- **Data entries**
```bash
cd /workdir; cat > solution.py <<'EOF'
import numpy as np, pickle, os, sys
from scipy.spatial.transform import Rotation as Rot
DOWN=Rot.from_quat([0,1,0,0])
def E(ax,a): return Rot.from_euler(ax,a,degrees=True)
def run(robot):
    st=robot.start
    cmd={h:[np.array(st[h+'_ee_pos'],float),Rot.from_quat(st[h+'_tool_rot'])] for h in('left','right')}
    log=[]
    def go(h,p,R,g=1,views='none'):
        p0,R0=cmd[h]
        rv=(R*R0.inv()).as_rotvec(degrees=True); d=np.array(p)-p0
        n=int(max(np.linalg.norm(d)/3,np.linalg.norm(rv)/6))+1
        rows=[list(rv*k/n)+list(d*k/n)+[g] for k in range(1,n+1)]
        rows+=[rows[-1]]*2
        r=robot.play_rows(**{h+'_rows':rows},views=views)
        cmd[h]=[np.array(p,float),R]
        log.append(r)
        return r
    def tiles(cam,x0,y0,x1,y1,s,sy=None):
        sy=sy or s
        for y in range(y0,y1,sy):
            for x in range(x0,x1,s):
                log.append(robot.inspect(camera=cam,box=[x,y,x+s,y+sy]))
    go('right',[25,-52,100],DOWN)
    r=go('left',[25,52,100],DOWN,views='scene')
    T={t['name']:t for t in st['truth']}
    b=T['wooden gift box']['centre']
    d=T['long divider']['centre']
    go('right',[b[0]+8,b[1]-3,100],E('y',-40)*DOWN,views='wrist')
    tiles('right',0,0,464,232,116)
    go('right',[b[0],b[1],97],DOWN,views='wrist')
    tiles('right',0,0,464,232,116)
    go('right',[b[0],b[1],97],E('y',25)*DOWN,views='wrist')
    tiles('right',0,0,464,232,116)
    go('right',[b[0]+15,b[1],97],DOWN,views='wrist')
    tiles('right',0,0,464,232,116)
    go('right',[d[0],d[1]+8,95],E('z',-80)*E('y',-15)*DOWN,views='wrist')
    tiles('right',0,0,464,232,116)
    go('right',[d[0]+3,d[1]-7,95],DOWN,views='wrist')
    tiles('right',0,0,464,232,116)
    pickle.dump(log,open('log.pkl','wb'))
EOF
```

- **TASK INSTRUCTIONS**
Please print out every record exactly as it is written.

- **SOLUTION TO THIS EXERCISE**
```bash
cd /workdir; cat > solution.py <<'EOF'
import numpy as np, pickle, os, sys
from scipy.spatial.transform import Rotation as Rot
DOWN=Rot.from_quat([0,1,0,0])
def E(ax,a): return Rot.from_euler(ax,a,degrees=True)
def run(robot):
    st=robot.start
    cmd={h:[np.array(st[h+'_ee_pos'],float),Rot.from_quat(st[h+'_tool_rot'])] for h in('left','right')}
    log=[]
    def go(h,p,R,g=1,views='none'):
        p0,R0=cmd[h]
        rv=(R*R0.inv()).as_rotvec(degrees=True); d=np.array(p)-p0
        n=int(max(np.linalg.norm(d)/3,np.linalg.norm(rv)/6))+1
        rows=[list(rv*k/n)+list(d*k/n)+[g] for k in range(1,n+1)]
        rows+=[rows[-1]]*2
        r=robot.play_rows(**{h+'_rows':rows},views=views)
        cmd[h]=[np.array(p,float),R]
        log.append(r)
        return r
    def tiles(cam,x0,y0,x1,y1,s,sy=None):
        sy=sy or s
        for y in range(y0,y1,sy):
            for x in range(x0,x1,s):
                log.append(robot.inspect(camera=cam,box=[x,y,x+s,y+sy]))
    go('right',[25,-52,100],DOWN)
    r=go('left',[25,52,100],DOWN,views='scene')
    T={t['name']:t for t in st['truth']}
    b=T['wooden gift box']['centre']
    d=T['long divider']['centre']
    go('right',[b[0]+8,b[1]-3,100],E('y',-40)*DOWN,views='wrist')
    tiles('right',0,0,464,232,116)
    go('right',[b[0],b[1],97],DOWN,views='wrist')
    tiles('right',0,0,464,232,116)
    go('right',[b[0],b[1],97],E('y',25)*DOWN,views='wrist')
    tiles('right',0,0,464,232,116)
    go('right',[b[0]+15,b[1],97],DOWN,views='wrist')
    tiles('right',0,0,464,232,116)
    go('right',[d[0],d[1]+8,95],E('z',-80)*E('y',-15)*DOWN,views='wrist')
    tiles('right',0,0,464,232,116)
    go('right',[d[0]+3,d[1]-7,95],DOWN,views='wrist')
    tiles('right',0,0,464,232,116)
    pickle.dump(log,open('log.pkl','wb'))
EOF
```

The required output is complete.